Les chercheurs proposent LDT-Coord, un cadre de coordination en réseau pour des équipes d'agents incarnés alimentés par des modèles de langage larges (LLM) hétérogènes. Le système utilise un serveur de jumeau numérique léger pour découpler la coordination du raisonnement en langage naturel, adressant ainsi les coûts de communication élevés et les délais d'action inhérents aux méthodes de dialogue multi-tours existantes.
- Les agents rapportent leurs actions intentionnées et des contraintes temporelles structurées au serveur DT au lieu de s'engager dans une négociation itérative.
- Un orchestrateur basé sur des règles, sans entraînement, résout les conflits inter-agents concernant les ressources partagées.
- Le contrôle du rapport des agents est formulé comme un processus décisionnel markovien partiellement observable avec contraintes (C-POMDP) et résolu à l'aide de l'algorithme PPO-Lagrangian.

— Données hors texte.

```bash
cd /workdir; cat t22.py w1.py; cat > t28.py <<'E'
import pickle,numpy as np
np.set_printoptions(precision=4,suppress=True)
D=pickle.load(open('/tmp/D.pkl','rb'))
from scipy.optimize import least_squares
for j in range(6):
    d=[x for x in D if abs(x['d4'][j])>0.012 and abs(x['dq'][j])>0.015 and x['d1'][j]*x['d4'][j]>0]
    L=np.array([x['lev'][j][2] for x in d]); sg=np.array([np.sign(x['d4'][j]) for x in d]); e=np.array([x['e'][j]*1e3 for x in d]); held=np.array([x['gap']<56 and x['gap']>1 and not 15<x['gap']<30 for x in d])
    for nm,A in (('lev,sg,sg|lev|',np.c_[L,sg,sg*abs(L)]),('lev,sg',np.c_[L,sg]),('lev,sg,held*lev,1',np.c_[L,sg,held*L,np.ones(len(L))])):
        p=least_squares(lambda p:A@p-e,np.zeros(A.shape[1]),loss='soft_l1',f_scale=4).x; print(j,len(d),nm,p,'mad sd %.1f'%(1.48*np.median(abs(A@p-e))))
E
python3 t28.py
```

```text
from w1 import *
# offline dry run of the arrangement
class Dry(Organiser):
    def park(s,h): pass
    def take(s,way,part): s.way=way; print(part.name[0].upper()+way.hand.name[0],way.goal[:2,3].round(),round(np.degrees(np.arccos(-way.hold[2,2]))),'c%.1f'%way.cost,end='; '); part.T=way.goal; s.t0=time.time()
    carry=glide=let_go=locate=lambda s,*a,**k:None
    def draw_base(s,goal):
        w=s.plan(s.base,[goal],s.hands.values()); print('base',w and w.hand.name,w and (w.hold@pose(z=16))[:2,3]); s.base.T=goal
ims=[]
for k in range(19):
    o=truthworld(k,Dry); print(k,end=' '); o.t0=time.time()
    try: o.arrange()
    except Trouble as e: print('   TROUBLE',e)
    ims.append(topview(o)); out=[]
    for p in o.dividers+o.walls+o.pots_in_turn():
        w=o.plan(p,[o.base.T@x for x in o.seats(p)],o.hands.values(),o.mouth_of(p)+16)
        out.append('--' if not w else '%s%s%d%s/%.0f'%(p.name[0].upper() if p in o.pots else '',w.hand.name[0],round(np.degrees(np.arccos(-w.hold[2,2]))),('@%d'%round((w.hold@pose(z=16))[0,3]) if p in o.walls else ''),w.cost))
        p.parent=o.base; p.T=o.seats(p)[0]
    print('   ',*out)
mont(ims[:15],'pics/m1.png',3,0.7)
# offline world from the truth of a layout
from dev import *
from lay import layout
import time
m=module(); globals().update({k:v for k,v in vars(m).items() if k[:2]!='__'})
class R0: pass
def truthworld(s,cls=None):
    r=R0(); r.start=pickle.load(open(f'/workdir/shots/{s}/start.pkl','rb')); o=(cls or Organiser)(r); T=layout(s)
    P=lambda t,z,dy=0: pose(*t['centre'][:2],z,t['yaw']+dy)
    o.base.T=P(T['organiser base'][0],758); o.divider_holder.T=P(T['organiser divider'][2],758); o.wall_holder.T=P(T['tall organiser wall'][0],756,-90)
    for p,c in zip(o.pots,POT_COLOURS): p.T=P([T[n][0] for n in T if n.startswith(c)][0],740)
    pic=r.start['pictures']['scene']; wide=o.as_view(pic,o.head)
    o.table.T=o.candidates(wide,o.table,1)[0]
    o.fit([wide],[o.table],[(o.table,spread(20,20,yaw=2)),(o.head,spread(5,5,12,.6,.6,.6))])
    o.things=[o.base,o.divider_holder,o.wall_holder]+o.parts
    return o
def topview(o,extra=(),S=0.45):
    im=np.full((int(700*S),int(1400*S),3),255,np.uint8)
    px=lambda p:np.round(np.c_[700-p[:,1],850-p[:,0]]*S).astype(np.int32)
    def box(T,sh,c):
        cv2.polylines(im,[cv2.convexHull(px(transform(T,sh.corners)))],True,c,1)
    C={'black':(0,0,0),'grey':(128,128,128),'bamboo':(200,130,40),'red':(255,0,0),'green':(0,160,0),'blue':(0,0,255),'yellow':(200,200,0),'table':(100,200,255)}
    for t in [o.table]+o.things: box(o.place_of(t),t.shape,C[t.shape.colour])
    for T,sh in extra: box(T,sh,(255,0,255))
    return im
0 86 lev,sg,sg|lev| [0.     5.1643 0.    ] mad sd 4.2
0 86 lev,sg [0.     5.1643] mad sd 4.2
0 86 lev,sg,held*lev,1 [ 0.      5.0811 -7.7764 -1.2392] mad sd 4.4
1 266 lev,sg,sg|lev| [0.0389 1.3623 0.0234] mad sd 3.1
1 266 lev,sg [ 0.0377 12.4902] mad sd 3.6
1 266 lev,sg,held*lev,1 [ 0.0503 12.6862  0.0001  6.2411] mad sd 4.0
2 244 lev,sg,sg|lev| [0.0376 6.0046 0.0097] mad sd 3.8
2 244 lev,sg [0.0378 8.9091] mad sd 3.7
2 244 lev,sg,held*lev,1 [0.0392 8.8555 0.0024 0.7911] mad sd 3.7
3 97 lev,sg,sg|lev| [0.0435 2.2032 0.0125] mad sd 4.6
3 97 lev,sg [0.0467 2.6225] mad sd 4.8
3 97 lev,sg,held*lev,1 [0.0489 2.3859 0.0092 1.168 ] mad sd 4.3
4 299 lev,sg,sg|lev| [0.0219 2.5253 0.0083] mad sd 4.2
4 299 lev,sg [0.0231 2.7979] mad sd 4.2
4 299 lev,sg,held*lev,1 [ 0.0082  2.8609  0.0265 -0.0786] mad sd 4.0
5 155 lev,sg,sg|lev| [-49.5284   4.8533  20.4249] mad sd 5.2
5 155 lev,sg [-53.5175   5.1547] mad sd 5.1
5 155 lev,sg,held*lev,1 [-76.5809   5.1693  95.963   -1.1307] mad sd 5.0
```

- Les résultats de simulation montrent des taux de réussite aux tâches comparables aux méthodes conventionnelles tout en réduisant la surcharge de communication de plus de 70 fois.
Le cadre maintient sa robustesse face à l'hétérogénéité des LLM, offrant un mécanisme de coordination fiable pour les déploiements d'IA physique dans des environnements avec des ressources réseau limitées.